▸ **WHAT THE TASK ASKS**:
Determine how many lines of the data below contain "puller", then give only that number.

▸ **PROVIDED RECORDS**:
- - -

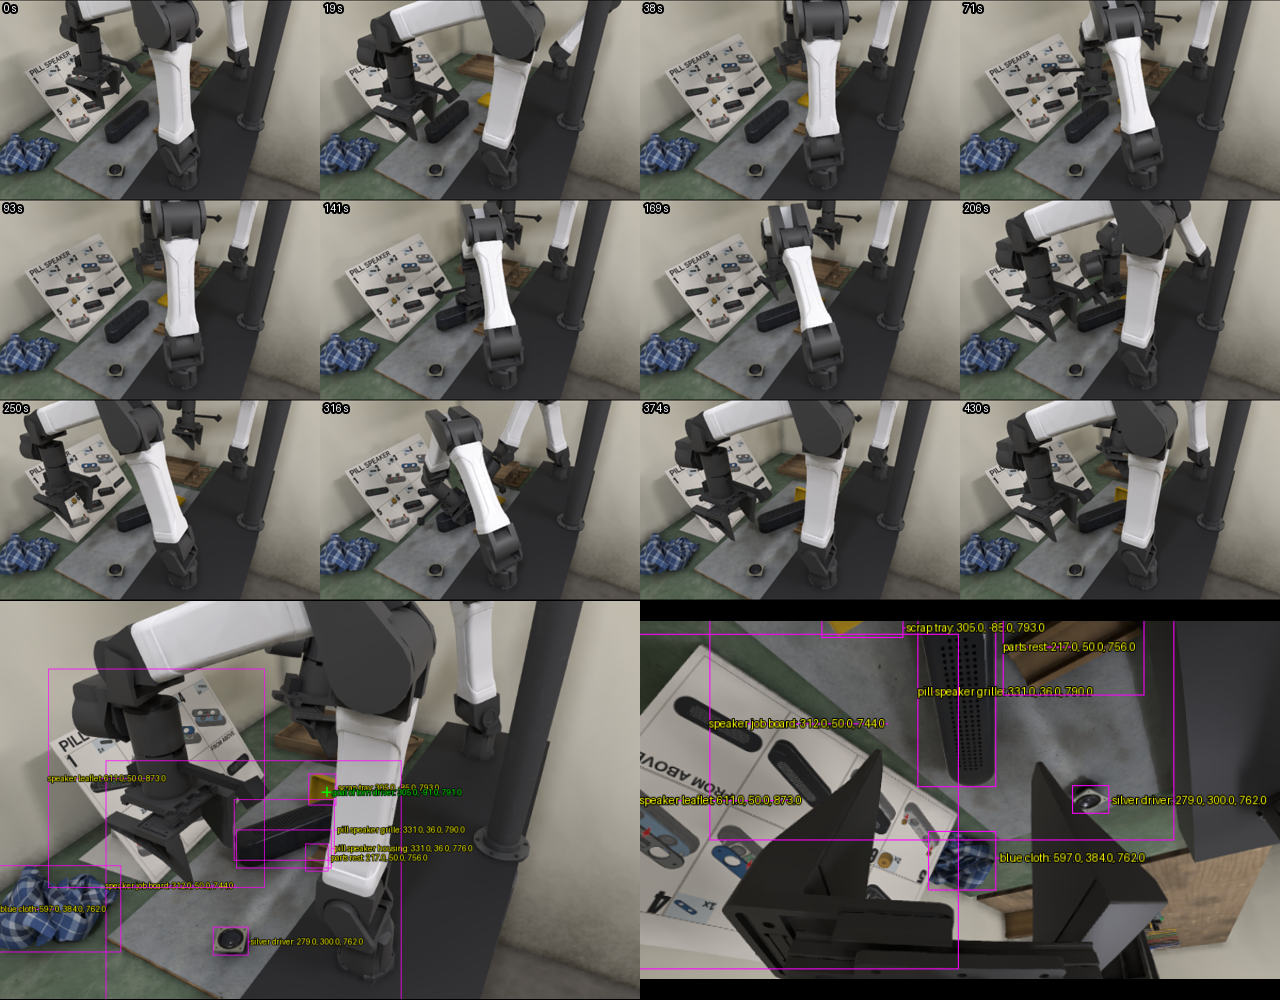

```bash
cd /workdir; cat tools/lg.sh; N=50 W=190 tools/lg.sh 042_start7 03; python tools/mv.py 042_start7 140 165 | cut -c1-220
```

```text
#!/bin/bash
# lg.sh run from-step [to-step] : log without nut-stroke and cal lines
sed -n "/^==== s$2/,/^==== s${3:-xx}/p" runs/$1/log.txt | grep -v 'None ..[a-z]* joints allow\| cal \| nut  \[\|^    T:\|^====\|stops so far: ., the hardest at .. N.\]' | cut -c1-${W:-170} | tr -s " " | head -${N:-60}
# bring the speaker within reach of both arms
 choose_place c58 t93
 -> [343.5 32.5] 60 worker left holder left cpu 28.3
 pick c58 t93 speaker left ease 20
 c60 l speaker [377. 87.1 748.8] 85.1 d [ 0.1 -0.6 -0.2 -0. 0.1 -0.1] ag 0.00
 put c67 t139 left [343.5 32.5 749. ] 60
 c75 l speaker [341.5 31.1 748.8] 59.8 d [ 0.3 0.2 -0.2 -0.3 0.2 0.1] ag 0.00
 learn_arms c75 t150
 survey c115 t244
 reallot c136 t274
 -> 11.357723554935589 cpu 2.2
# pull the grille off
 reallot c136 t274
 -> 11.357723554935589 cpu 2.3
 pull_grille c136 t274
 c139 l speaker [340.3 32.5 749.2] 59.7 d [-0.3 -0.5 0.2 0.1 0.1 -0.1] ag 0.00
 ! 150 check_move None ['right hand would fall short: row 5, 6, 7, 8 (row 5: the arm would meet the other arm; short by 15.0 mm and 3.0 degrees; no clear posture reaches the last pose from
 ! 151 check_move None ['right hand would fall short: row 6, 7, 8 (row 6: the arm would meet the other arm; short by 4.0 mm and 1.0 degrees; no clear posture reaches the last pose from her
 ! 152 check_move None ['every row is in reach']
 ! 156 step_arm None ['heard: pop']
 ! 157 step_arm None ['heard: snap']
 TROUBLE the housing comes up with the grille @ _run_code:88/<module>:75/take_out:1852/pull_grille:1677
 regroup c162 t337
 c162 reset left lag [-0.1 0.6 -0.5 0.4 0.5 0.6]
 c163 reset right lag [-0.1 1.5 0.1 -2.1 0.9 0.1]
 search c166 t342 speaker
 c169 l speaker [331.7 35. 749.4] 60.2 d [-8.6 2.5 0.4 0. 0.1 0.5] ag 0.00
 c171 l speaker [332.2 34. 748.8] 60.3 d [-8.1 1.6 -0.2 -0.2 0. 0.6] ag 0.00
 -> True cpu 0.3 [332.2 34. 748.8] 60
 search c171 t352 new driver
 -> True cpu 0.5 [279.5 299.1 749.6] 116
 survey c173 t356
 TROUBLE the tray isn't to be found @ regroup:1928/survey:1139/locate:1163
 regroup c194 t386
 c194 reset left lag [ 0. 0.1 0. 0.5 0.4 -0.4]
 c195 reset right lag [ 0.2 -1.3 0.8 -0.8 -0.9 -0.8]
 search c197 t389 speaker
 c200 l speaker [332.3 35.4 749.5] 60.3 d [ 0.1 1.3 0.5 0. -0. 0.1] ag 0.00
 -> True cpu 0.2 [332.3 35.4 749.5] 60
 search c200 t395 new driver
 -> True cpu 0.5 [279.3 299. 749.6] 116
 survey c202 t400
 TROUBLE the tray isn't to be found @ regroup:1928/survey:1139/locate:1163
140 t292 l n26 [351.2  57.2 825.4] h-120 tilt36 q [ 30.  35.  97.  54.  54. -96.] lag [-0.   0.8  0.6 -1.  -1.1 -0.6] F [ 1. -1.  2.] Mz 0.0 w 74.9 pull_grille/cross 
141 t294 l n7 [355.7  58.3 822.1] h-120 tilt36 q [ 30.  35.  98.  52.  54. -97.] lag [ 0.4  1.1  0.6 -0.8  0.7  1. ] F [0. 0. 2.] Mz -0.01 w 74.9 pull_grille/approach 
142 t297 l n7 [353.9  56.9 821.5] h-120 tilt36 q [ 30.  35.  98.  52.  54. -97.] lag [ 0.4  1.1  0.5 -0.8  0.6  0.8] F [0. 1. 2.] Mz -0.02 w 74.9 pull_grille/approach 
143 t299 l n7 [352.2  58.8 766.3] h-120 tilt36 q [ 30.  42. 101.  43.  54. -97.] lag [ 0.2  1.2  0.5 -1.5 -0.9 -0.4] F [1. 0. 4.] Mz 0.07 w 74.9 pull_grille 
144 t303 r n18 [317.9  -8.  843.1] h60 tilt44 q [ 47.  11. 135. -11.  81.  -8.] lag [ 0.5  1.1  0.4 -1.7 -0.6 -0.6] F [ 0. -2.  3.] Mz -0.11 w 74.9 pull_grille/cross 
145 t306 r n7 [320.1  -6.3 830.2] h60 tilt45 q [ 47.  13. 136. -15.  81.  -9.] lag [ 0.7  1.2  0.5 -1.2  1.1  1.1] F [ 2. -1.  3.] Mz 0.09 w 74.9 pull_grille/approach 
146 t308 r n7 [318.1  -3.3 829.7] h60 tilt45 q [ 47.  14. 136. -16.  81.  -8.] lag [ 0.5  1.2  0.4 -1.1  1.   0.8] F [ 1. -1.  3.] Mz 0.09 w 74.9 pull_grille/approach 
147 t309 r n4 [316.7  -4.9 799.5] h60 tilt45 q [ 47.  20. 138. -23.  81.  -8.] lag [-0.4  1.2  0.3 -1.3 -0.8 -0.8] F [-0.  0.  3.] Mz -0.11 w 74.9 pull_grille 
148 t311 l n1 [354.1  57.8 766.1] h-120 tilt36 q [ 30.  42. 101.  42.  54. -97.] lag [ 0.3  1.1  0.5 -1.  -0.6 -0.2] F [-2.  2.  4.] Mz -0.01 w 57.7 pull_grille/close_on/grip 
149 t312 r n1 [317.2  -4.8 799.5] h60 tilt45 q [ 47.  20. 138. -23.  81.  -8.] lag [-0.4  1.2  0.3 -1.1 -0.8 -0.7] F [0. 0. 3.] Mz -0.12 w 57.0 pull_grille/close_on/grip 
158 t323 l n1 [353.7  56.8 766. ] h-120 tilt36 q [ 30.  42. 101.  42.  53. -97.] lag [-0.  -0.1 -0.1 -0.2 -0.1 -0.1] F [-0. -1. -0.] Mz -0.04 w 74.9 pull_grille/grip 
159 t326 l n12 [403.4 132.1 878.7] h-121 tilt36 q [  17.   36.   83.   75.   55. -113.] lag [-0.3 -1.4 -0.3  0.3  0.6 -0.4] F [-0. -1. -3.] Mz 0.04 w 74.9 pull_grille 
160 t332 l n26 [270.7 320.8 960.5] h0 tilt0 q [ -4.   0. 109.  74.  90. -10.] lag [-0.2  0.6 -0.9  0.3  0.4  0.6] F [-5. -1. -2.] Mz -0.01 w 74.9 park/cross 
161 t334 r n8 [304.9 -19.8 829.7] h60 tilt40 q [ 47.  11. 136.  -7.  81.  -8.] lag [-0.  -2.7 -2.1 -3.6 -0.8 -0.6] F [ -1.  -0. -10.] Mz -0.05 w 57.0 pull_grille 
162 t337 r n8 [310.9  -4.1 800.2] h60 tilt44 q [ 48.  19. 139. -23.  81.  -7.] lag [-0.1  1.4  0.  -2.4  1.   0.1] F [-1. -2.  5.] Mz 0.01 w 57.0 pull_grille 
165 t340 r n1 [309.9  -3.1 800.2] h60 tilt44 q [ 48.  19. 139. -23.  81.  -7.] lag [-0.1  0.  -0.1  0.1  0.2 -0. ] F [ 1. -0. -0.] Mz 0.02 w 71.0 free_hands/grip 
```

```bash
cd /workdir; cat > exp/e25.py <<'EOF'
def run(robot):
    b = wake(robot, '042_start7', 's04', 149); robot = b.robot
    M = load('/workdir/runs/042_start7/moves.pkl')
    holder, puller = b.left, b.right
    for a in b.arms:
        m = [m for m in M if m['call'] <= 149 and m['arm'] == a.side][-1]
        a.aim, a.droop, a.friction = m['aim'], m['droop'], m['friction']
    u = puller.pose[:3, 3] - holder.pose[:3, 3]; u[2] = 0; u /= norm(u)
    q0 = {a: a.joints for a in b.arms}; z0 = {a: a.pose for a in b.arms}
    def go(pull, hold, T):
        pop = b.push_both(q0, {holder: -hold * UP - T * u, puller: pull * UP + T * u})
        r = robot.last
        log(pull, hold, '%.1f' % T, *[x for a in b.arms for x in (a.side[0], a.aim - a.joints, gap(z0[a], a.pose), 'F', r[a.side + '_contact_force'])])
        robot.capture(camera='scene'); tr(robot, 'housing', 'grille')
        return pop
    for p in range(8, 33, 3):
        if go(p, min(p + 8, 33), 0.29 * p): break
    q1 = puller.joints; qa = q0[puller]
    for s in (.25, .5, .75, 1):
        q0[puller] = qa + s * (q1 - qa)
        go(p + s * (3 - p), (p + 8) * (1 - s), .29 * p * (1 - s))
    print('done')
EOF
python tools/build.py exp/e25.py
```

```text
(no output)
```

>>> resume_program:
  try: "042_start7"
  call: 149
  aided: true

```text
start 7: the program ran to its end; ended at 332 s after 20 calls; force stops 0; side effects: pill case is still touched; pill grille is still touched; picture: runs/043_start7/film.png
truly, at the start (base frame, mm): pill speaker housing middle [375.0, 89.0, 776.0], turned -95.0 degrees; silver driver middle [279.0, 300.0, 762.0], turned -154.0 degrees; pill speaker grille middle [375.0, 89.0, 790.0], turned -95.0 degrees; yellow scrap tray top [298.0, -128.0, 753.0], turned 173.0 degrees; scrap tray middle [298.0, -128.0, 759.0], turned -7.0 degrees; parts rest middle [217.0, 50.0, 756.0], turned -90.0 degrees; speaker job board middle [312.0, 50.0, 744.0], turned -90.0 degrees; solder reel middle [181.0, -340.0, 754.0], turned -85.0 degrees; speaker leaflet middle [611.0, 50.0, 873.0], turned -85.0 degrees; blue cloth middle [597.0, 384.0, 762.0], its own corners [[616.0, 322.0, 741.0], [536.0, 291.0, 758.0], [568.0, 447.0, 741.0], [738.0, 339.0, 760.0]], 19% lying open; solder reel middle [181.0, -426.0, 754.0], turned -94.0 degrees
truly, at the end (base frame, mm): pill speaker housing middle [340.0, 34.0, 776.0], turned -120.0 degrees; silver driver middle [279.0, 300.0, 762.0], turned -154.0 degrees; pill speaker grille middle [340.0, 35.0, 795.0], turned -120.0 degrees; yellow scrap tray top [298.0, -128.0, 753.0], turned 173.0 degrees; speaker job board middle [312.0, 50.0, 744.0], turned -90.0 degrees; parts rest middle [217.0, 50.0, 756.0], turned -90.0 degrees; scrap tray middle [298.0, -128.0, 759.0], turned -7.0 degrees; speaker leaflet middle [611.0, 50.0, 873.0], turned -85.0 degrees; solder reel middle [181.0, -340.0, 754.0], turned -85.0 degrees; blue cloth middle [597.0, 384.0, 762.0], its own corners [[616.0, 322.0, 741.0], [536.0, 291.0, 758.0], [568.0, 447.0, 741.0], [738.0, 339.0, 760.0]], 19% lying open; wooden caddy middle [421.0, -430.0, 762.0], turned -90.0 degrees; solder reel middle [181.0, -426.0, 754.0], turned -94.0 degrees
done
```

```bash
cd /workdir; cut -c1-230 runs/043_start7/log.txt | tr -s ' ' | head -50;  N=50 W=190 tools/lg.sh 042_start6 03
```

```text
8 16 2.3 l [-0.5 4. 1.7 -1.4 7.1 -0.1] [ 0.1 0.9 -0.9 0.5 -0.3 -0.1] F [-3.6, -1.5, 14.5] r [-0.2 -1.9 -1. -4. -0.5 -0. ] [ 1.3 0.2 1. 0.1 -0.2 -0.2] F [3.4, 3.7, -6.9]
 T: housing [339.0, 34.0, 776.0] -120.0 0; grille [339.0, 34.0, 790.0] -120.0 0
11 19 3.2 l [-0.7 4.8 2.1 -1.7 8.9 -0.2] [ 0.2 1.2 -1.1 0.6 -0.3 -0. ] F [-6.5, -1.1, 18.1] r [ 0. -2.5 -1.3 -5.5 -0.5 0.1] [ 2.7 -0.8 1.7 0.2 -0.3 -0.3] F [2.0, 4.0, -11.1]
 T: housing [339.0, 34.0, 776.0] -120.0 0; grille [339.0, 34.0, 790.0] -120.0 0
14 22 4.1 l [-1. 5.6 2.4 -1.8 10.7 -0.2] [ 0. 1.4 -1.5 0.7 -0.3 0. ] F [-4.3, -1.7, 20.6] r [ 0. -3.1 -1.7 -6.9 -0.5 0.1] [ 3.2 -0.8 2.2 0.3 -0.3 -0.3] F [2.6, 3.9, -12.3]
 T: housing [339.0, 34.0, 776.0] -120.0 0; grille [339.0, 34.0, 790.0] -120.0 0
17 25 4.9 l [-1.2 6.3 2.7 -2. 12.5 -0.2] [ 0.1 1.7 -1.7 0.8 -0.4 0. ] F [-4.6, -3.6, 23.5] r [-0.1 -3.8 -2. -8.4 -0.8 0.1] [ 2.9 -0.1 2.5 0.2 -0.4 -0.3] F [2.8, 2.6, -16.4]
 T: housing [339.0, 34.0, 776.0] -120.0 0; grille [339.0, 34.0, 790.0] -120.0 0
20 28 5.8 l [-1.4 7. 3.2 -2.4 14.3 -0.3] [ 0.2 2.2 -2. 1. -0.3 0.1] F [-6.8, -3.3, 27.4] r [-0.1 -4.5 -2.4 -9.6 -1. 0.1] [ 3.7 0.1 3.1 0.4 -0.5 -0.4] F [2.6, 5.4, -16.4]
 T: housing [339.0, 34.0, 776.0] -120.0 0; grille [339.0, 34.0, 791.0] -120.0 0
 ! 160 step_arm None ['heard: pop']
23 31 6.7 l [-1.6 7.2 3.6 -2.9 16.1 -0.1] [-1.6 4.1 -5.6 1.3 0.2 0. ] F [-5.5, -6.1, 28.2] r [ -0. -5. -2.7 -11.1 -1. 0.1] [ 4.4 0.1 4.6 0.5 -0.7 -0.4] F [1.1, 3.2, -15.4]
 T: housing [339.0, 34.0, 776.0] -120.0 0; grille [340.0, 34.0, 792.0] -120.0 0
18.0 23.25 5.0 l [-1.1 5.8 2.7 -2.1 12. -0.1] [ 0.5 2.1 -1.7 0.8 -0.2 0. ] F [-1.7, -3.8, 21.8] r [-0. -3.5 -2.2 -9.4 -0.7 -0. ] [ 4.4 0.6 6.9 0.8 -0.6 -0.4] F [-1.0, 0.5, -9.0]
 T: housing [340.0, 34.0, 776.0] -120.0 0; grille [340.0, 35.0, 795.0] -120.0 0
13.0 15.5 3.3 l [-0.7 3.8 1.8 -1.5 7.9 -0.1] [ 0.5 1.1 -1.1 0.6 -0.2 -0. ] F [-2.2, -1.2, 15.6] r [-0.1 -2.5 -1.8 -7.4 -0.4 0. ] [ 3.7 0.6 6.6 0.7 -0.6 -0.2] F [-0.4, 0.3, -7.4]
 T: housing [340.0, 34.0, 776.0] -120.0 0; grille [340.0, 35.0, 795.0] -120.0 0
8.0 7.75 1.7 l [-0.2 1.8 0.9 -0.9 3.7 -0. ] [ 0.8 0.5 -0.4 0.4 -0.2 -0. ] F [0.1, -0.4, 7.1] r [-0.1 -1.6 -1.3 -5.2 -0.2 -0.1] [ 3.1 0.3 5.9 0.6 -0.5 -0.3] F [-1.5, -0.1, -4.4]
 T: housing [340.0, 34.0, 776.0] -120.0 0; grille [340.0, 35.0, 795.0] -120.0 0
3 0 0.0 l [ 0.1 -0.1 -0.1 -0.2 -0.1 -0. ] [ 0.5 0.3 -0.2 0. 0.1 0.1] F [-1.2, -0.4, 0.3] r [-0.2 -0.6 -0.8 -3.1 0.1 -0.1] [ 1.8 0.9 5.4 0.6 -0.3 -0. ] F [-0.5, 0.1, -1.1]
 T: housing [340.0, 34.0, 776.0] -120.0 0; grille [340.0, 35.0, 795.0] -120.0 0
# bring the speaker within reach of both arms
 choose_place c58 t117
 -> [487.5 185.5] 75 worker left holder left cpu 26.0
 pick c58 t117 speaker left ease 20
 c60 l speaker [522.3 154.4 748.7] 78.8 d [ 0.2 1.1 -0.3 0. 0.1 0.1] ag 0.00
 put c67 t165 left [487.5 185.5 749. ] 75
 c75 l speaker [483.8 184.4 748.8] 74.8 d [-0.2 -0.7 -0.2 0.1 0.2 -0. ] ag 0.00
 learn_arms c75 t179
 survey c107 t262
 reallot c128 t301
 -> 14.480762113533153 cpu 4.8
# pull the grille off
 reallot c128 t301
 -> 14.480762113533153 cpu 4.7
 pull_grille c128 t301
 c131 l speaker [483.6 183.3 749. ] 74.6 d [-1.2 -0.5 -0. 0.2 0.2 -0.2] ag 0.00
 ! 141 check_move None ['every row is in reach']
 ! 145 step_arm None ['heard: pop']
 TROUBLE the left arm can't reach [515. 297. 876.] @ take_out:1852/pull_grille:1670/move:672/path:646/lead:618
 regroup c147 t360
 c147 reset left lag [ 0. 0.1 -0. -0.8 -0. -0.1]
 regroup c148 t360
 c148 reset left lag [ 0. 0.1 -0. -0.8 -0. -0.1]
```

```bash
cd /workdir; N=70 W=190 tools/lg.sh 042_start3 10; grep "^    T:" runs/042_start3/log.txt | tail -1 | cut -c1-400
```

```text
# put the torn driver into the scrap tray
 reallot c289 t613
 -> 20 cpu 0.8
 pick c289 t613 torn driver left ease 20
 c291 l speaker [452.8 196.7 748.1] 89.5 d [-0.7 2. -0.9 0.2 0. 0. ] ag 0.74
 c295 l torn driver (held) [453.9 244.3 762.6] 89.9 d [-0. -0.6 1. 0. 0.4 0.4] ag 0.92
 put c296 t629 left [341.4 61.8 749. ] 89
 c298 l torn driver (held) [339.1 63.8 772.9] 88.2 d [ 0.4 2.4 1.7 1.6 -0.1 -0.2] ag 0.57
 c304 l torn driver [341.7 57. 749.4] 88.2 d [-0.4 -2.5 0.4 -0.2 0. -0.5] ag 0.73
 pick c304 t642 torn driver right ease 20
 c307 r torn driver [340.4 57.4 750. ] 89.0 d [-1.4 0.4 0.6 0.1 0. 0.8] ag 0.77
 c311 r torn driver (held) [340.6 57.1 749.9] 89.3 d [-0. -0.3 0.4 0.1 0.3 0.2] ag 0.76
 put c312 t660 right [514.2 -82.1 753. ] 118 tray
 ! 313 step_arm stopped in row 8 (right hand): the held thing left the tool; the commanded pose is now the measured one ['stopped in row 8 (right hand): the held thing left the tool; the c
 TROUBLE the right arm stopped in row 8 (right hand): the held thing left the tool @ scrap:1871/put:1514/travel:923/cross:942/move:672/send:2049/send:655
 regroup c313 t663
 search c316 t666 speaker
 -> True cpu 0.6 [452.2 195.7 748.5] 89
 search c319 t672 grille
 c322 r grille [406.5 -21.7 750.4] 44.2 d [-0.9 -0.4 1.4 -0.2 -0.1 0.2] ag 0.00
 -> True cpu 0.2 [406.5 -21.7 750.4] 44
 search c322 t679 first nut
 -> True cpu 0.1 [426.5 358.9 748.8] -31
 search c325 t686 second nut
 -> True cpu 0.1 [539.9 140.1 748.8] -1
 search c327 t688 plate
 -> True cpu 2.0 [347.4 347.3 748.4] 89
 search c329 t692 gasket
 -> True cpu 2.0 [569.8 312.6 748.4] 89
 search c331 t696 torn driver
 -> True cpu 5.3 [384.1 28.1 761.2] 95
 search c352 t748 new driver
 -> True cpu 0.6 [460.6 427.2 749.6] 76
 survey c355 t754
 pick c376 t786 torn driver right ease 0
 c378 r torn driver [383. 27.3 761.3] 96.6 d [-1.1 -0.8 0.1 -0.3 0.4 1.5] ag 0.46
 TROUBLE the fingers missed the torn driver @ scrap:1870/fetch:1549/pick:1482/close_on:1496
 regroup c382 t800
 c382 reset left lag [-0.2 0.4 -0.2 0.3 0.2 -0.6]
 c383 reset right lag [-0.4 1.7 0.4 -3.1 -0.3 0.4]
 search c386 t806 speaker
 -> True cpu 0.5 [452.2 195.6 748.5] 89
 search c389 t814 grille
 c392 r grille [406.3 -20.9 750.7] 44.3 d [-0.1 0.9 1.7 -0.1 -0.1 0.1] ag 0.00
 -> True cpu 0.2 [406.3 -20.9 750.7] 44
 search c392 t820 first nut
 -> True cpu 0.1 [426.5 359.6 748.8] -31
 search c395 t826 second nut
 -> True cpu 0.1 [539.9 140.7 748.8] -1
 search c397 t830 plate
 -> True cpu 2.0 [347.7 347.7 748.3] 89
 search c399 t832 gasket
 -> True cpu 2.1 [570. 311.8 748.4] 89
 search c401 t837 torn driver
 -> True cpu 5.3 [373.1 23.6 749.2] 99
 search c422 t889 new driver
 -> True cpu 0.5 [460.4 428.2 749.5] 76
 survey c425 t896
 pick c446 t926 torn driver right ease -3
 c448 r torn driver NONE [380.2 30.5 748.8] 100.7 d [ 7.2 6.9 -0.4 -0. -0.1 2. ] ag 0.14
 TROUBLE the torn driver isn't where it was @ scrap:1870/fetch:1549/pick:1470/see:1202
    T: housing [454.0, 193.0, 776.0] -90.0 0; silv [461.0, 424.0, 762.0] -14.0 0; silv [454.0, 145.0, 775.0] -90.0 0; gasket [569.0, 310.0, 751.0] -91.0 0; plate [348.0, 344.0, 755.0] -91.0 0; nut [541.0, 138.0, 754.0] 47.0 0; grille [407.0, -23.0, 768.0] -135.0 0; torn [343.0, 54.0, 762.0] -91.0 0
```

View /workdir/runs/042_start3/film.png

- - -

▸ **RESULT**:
5